Everyone in Watertown is familiar with the new police station, a $14 million facility that will feature a state-of-the-art computer system, firing range, and fitness center. But that is only the beginning.
‘‘When we go into our new building, we want a fresh start,’’ Police Chief Ed Deveau told the Town Council Tuesday night. ‘‘Our officers work hard, and we want to reintroduce them to the community as a 21st century force.’’
Other changes on Deveau’s agenda are a new color scheme for police cruisers, fresh uniforms, and several new vehicles including an SUV that will be outfitted as a mobile command center.
The Town Council approved a request to transfer some of the department's funds into a vehicle purchasing program, which will be folded into the department's 2011 budget and used to purchase two new cruisers and one new sport utility vehicle.
The department's fleet currently consists of around a dozen marked vehicles, eight to 10 unmarked vehicles, and three SUVs, which are used for commercial vehicle enforcement and school resource officers.
‘‘This is important, because our cruisers are currently jam packed with stuff,’’ Sergeant Thomas Grady said of the mobile command center. ‘‘Outfitting a larger vehicle with some of the more specialized equipment which can be brought to the scene in extraordinary circumstances is a trend we're seeing in other towns.’’
Another trend; saddle-shoe paint jobs. Deveau said that two of his officers, Mark Lewis and Mark Leitner, spent hours of unpaid overtime researching police cruiser configurations, and found that Watertown is one of only three communities in Massachusetts that still uses a predominantly while color for its police cruisers.
‘‘Black and white cruisers are safer and more visible,’’ said Lewis. ‘‘We also advocated the installation of flotation equipment, throw ropes, and space blankets for river emergencies, and looked into in-car computer systems. We looked at everything.’’
Deveau said that some of the officer's more inexpensive recommendations, such as space blankets, had already been implemented, and that law enforcement trust funds had already been utilized to repaint four or five cruisers.
‘‘The idea with a standard color scheme for police departments is to make the public feel like the police are always present,’’ Deveau said. ‘‘When you see a cruiser from a nearby town on your streets, it should be familiar and reassuring.’’
However, Deveau said that residents would not be seeing the repainted cruisers just yet.

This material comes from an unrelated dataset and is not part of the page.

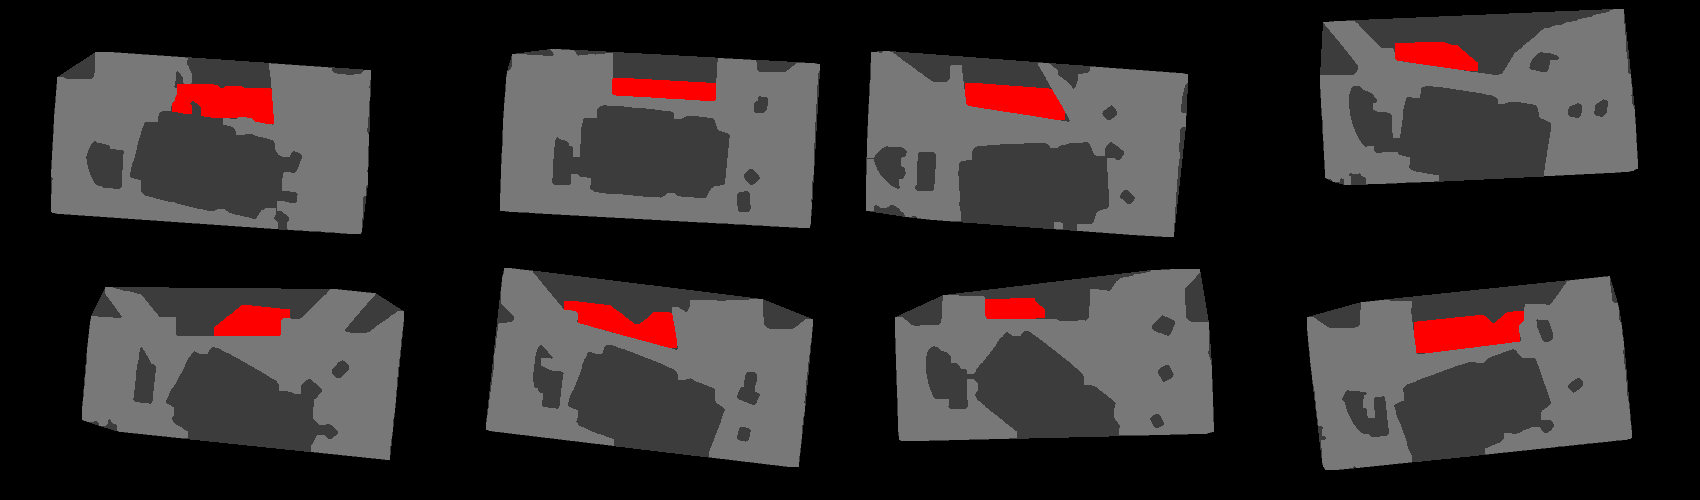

‘‘We're holding them back until we move into the new station,’’ Deveau said. ‘‘We've also used the fund to buy new Class A Uniforms for the officers to wear to funerals and other important occasions. It's important because it helps the officer's morale and changes the way we present ourselves to the community.’’
The town's Building Committee said that the police station is largely completed, and all that remains are installation of a few of the computer components and training of the officers. Deveau said that he hoped to return to the council with a firm date for a grand opening within the next few weeks.